Ahora las cosas son diferentes, por culpa de ella. No tiene la menor intención de esperarla. No quiere que le explique nada y prefiere seguir en la ignorancia antes que hacerle una pregunta médica, profesional o personal, aunque se esté muriendo, cuando antes le preguntaba todo lo que se le antojaba. Pero ella lo traicionó. Lo humilló, con toda la intención, y está haciéndolo de nuevo, también intencionadamente, diga lo que diga.
Siempre justifica lo que le conviene, siempre hace cosas que duelen en nombre de la lógica y de la ciencia, como si lo considerara un imbécil incapaz de ver más allá de sus narices.
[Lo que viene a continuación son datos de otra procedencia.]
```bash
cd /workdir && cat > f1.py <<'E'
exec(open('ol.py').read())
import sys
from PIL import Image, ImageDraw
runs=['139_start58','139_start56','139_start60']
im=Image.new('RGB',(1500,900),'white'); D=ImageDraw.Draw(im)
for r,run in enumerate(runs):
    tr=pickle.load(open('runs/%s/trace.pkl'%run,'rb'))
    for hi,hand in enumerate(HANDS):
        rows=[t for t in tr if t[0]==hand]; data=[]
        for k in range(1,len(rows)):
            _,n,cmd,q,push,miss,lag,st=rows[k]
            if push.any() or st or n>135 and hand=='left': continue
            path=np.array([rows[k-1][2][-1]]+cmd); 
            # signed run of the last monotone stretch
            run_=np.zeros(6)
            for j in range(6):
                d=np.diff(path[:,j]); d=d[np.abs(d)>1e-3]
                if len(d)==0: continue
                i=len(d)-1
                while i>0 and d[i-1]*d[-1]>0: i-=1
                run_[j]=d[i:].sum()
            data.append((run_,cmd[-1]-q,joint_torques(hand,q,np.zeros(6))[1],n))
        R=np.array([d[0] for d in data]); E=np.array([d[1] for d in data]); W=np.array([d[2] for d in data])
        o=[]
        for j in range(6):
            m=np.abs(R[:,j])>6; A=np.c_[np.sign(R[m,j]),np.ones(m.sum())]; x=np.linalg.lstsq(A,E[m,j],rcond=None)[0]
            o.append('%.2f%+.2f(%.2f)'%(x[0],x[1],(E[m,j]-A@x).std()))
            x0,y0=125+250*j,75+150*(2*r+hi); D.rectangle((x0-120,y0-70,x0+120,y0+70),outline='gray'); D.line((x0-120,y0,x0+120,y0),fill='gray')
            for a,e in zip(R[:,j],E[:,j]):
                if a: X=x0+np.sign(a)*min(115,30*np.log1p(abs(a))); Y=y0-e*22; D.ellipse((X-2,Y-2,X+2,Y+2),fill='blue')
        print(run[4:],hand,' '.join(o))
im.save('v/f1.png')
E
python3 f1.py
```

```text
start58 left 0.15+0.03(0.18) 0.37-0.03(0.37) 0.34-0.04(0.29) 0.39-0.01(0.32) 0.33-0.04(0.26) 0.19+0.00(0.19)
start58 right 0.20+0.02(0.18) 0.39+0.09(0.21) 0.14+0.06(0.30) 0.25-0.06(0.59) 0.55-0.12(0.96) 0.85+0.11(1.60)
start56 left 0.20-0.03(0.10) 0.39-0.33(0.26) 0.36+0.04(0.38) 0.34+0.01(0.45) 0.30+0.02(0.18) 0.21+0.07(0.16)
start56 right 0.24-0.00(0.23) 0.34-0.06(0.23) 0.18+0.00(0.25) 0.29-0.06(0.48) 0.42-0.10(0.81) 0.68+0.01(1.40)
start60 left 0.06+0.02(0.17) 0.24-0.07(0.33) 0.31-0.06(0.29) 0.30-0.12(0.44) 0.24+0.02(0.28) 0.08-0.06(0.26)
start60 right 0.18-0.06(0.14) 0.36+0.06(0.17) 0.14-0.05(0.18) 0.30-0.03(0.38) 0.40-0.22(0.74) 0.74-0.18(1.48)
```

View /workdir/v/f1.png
Lo mismo que le ocurrió a Doris. Llegó un día a casa llorando, él no supo si de furia o de tristeza, pero estaba muy alterada, quizá más alterada de lo que la había visto nunca.
—¿Qué pasa? ¿Tienen que sacarte una muela? —le preguntó Marino, que estaba tomándose una cerveza sentado en su sillón favorito y viendo las noticias. Doris se sentó en el sofá y empezó a sollozar—. Mierda. ¿Qué ocurre, nena?
Ella se cubrió la cara con las manos y lloró como si fuera a morirse alguien, así que Marino se sentó a su lado y la rodeó con el brazo. La tuvo abrazada varios minutos y, como ella no le contaba nada, le exigió que le explicase qué demonios ocurría.
—Me ha tocado —respondió ella llorando—. Yo sabía que aquello no estaba bien y no dejaba de preguntarle por qué lo hacía, pero él me ha dicho que me relajara, que era médico, y una parte de mí sabía lo que estaba haciendo, pero tenía miedo. Debería haber sabido qué hacer, debería haberle dicho que no, pero es que no sabía qué hacer.
Y a continuación explicó que el dentista o especialista en raíces o como demonios se llamara a sí mismo le había dicho que era posible que sufriera una infección sistémica debido a que se le había fracturado una raíz y que tenía que examinarle las glándulas. Ésa fue la palabra que empleó, según Doris. Glándulas.
—No cuelgue —está diciendo Scarpetta a la tal señora Simister—. Voy a pasarla al manos libres. Tengo aquí conmigo a un investigador.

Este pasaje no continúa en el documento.